Water ~ a Whole Food

Pure, filtered water is the greatest change agent available to my body on a daily basis. That’s because it’s

  • involved in all bodily functions
  • the solvent in which all actions and reactions take place
  • a component of all bodily fluids – blood, lymph, spinal fluid, mucous, urine
  • necessary for transporting electrolytes around the body
  • the body is between 60% and 70% water
  • with good hydration, the digestive system functions well; the urinary tract stays clear; the skin is luminous; eyes are bright; and sleep is better
  • and lots more.

Water is an essential ingredient in the process of creating energy in the human body, when large molecules that I have eaten in my diet are broken apart in a process called hydrolysis – a word that literally means breaking down through the use of water. In this process, energy is created.

If I want more energy, I drink more water, and my aim is to drink ½ an ounce of pure, filtered water for every pound of my body weight. A tall order! More of that soon.

Often, I open the fridge door, when really I should reach for another glass of water. That water would quench my thirst, discourage my appetite, clear my head, and give me energy. Wow, I must remember that!

I’ve read the goal numerous times: drink 8 glasses of water a day. Or ten or six or….

And I know there’s a correlation between how warm it is outside, my energy output, my diet, and my thirst. In other words, I am more likely to drink more when it’s hot outside and/or when I’ve been exercising.

Again, it’s recommended that I drink ½ an ounce of water per pound of body weight. Okay, so let’s say I weigh 130 pounds; I need to drink ½ x 130 = 65 ounces daily. There are 8 ounces of liquid in a cup. So, that’s a bit more than 8 cups OR 8 x 8 ounce glasses daily. For me.

What does it calculate out for you?

Also, the amount of water that’s recommended for my particular weight says nothing about my constitution, general health, exercise regime, the moisture content of my actual diet, etc. If I exercise vigorously, that .5 ounce per pound of body weight goes up to .6 and higher.

How can I swallow that much water in a day?

Now that I know the WHY and the HOW MUCH, I want to know the WHAT, HOW, and WHEN.


Drinking water needs to be clean and alkaline.
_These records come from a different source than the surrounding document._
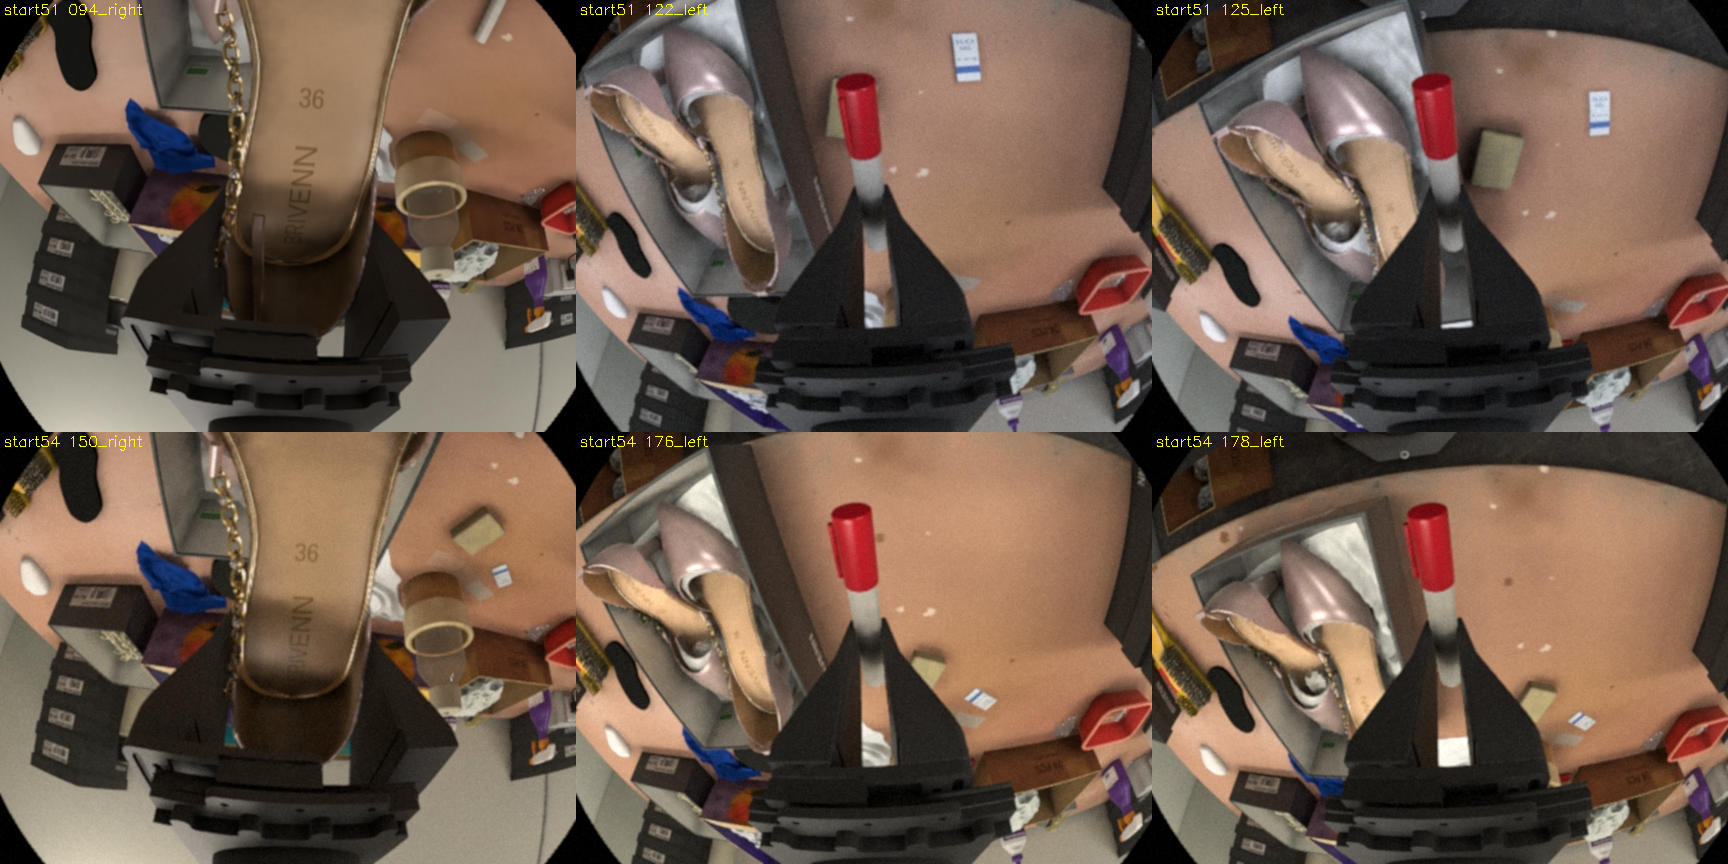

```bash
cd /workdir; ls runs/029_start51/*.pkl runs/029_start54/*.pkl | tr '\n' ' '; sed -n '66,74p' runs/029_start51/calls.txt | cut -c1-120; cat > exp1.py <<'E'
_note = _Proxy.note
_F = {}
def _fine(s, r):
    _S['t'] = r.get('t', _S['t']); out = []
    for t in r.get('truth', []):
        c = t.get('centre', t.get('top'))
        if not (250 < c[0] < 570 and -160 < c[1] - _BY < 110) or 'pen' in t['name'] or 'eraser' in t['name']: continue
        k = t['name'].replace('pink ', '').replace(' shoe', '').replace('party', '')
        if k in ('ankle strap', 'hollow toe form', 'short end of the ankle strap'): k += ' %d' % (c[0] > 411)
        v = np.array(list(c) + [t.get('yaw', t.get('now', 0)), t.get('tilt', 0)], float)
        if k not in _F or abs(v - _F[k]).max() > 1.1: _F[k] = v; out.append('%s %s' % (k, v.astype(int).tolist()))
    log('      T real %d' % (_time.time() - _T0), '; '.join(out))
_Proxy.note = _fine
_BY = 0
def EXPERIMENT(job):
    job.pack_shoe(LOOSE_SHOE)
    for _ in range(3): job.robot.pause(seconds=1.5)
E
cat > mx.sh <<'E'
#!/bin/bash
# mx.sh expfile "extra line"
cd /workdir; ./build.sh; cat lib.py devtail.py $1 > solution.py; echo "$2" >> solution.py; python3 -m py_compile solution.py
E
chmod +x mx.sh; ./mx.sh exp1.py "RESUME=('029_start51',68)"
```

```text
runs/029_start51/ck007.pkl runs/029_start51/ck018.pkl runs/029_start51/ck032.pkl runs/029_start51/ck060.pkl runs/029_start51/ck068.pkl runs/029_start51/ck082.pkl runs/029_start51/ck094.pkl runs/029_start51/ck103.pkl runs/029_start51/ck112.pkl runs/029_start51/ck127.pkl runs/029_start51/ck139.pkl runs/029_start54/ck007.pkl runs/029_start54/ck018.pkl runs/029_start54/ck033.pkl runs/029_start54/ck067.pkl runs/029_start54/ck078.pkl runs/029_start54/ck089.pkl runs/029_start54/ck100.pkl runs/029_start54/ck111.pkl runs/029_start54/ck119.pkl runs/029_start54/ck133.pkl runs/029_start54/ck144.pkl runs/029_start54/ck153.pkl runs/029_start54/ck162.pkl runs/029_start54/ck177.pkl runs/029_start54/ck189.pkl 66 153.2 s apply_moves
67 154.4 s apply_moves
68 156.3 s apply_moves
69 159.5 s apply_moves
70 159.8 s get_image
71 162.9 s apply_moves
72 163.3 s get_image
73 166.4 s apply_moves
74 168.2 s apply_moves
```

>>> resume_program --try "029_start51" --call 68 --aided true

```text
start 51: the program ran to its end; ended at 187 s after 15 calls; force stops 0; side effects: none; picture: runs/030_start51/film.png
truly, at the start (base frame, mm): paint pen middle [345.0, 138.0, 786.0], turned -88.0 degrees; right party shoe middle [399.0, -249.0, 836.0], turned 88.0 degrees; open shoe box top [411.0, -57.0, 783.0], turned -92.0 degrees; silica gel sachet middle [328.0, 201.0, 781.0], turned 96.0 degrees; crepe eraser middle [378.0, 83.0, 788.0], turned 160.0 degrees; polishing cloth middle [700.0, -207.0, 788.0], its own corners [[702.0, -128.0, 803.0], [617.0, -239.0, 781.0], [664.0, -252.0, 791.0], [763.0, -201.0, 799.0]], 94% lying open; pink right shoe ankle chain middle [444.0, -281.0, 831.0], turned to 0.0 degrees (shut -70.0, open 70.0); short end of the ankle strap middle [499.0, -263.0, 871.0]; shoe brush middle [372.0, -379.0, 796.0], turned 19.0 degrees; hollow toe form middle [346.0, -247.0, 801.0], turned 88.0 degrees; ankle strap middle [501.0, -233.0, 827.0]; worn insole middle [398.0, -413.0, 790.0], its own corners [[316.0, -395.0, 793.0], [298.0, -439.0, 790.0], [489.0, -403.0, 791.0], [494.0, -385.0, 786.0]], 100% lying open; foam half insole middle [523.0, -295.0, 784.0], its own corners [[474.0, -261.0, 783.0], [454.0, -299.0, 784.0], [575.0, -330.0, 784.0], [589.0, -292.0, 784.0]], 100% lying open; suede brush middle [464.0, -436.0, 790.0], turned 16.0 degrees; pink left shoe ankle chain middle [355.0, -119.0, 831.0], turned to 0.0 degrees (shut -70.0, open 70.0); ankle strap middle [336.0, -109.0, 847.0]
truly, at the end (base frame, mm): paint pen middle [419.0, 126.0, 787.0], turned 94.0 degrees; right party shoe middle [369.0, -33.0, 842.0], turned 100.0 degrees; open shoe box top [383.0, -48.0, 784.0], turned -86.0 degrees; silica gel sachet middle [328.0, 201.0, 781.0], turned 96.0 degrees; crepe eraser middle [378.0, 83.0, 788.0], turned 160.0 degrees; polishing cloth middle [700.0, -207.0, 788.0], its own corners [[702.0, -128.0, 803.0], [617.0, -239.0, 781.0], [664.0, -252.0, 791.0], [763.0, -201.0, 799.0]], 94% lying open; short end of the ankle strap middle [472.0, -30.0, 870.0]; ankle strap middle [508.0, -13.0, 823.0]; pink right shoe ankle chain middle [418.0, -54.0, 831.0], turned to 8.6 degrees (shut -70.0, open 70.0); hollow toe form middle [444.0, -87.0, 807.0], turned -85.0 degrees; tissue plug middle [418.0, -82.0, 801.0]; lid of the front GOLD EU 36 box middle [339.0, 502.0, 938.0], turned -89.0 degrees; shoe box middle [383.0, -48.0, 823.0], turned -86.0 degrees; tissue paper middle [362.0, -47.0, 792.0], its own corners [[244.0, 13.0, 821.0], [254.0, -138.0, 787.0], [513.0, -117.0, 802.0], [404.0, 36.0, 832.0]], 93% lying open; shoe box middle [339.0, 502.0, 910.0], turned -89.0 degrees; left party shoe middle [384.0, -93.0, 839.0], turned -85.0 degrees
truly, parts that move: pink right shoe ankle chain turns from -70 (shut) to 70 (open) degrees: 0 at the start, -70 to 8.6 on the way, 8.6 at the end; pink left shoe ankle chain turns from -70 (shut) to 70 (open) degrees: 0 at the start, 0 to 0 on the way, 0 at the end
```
How do I accomplish that? I begin by relying on my municipal authority, and it’s important to know that different authorities use different ways of purifying water, from filters and fluoride to chlorine and ozone.

Apparently, fluoridated water paralyses enzymes, rendering them ineffective. Chlorinated water combats microbial contamination, “but it can react with organic matter in the water and form dangerous, carcinogenic Trihalomethanes,” and “cause stillbirths … with exposure to chlorination byproducts through ingestion and showering and bathing.”

Here in Vancouver, we are lucky enough to have a very plentiful and clean supply of very good water. The disinfection process involves ozone primarily and chlorine secondarily. Metro Vancouver does not add fluoride to our drinking water. Thank Goodness! But then, how are the pipes in my building?

For several reasons, we recently bought a Santevia Enhanced Water System with pH control. One of the biggest incentives is the alkalizing effect it has on our water. It also looks attractive and it’s far more economical and environmentally conscious than most other systems (including under-the-counter filters and bottled water).

The Santevia uses a 6-filter system to purify and a holding tank with mineral stones to mineralize and alkalize our water to a pH of 8.58.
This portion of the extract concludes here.